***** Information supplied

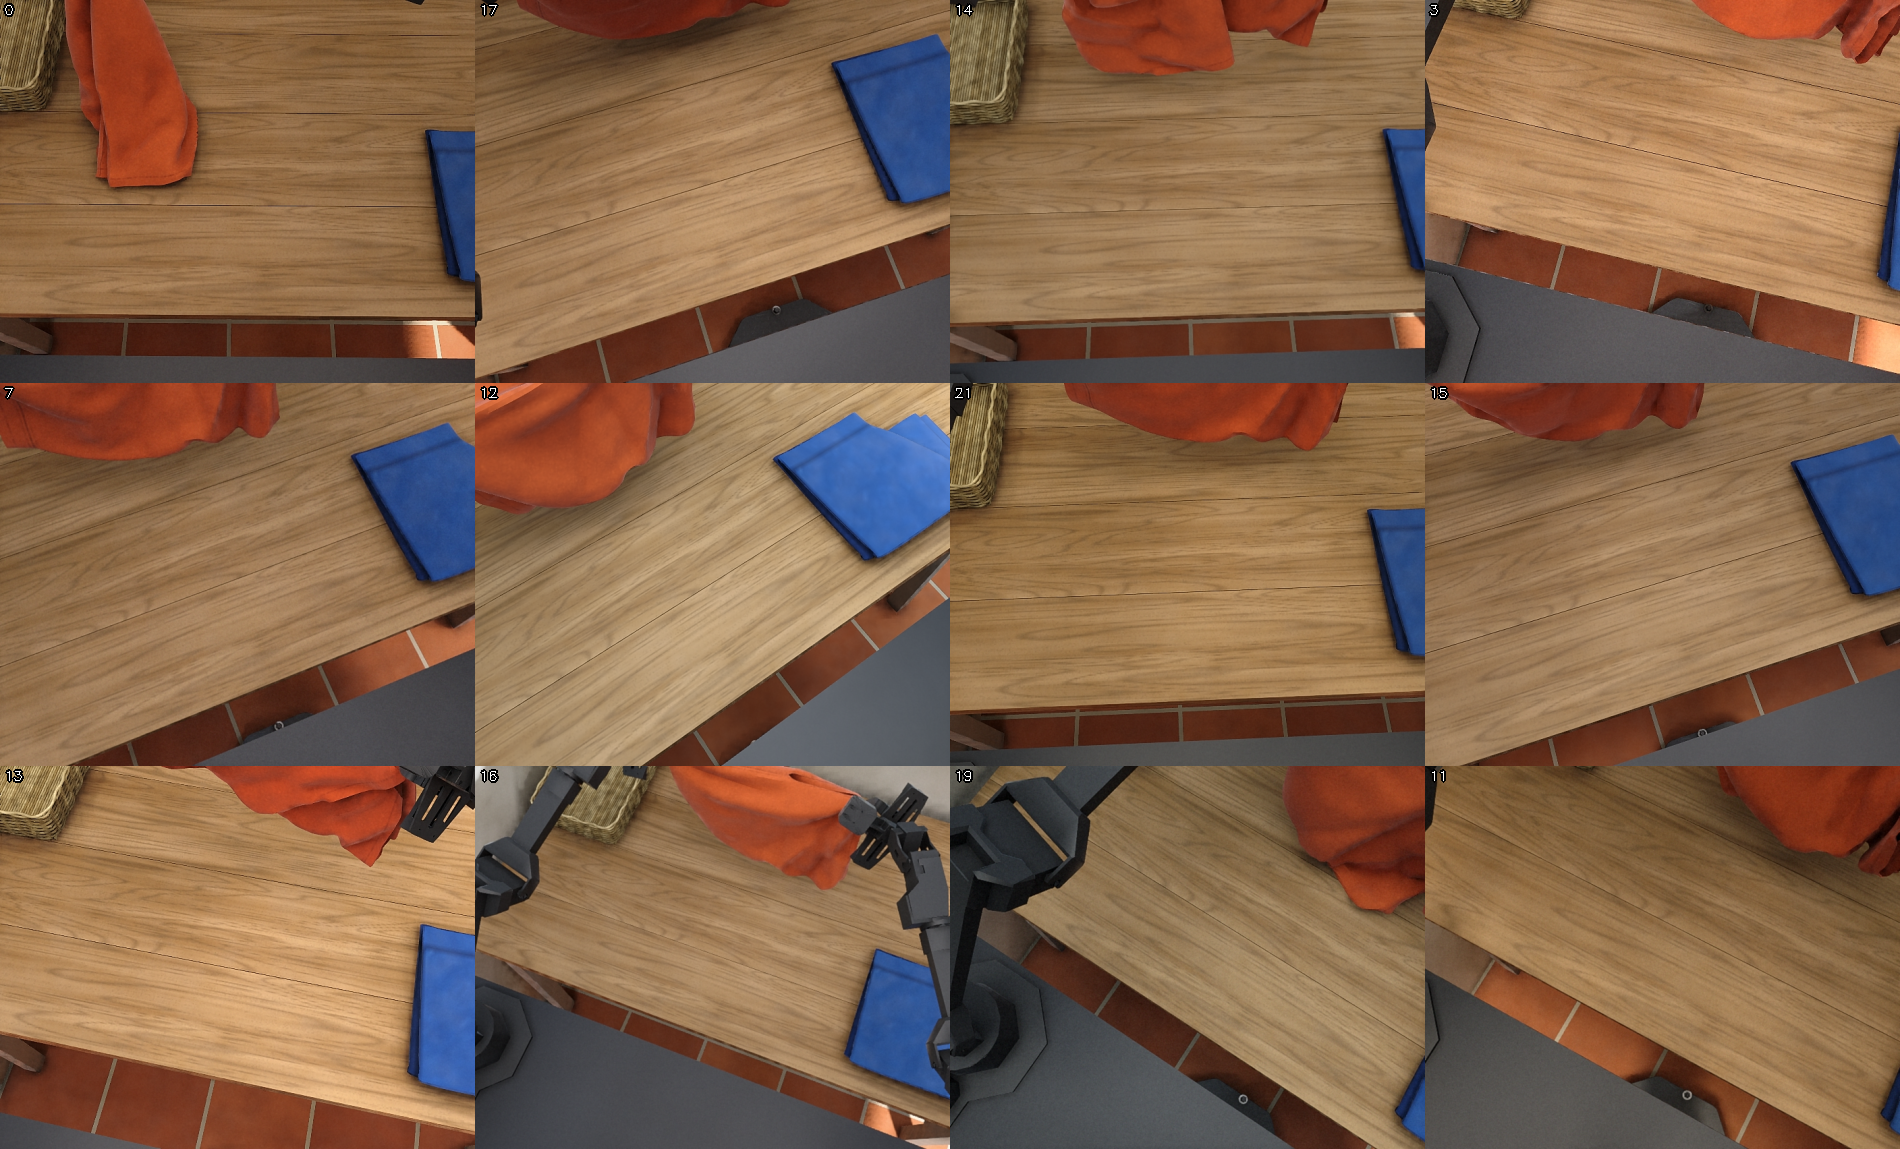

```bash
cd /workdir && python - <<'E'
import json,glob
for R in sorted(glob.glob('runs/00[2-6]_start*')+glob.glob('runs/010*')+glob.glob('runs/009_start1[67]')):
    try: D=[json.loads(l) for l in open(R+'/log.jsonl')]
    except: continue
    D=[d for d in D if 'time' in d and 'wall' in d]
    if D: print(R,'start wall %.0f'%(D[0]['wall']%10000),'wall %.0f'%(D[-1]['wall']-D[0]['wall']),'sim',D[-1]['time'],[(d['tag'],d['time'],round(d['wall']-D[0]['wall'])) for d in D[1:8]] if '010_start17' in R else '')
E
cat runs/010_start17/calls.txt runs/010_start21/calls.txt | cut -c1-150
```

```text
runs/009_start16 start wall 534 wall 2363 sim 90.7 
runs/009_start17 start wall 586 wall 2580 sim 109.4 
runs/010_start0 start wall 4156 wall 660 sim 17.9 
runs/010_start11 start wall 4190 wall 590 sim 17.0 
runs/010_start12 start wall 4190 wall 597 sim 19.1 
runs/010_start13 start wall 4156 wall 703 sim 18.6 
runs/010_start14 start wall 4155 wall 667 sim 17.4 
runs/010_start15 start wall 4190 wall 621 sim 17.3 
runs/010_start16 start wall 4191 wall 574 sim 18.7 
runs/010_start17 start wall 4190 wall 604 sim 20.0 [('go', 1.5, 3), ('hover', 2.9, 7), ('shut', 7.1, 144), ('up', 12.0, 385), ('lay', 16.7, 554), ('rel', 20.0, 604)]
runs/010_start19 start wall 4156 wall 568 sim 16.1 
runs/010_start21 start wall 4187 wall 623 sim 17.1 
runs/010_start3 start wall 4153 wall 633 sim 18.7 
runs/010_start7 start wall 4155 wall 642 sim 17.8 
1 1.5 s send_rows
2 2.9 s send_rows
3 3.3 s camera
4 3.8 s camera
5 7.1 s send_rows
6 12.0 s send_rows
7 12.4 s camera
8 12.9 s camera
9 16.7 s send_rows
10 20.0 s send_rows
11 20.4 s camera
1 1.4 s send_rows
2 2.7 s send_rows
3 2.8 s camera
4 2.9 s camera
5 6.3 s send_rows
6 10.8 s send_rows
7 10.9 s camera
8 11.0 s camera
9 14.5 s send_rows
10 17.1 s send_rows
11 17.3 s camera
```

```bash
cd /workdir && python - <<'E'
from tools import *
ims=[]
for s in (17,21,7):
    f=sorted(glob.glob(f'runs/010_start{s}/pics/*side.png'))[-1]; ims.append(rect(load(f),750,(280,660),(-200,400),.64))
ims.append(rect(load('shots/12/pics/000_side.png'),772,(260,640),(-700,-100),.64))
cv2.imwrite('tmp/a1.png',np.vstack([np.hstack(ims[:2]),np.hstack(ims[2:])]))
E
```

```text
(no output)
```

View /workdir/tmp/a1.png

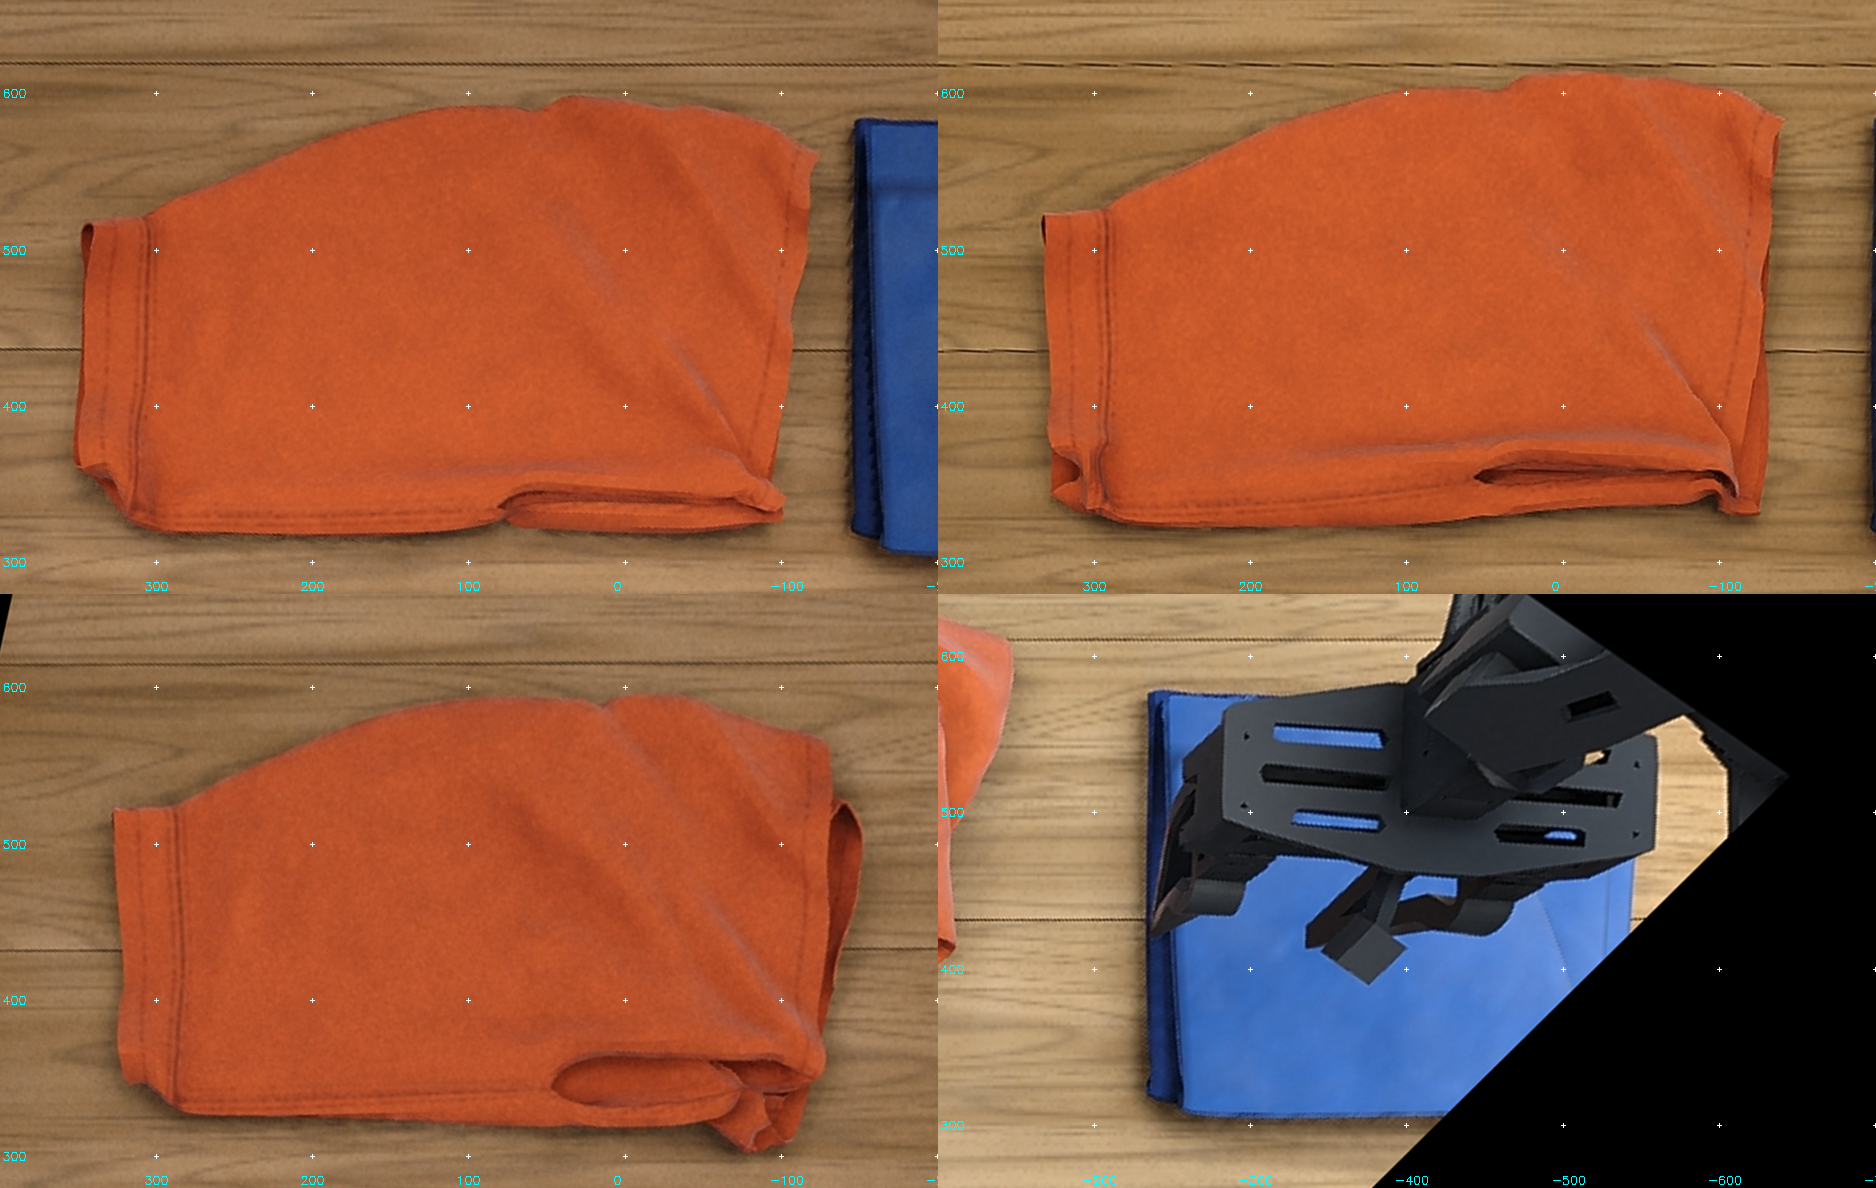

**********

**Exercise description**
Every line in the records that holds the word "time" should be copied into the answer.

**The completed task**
    D=[d for d in D if 'time' in d and 'wall' in d]
    if D: print(R,'start wall %.0f'%(D[0]['wall']%10000),'wall %.0f'%(D[-1]['wall']-D[0]['wall']),'sim',D[-1]['time'],[(d['tag'],d['time'],round(d['wall']-D[0]['wall'])) for d in D[1:8]] if '010_start17' in R else '')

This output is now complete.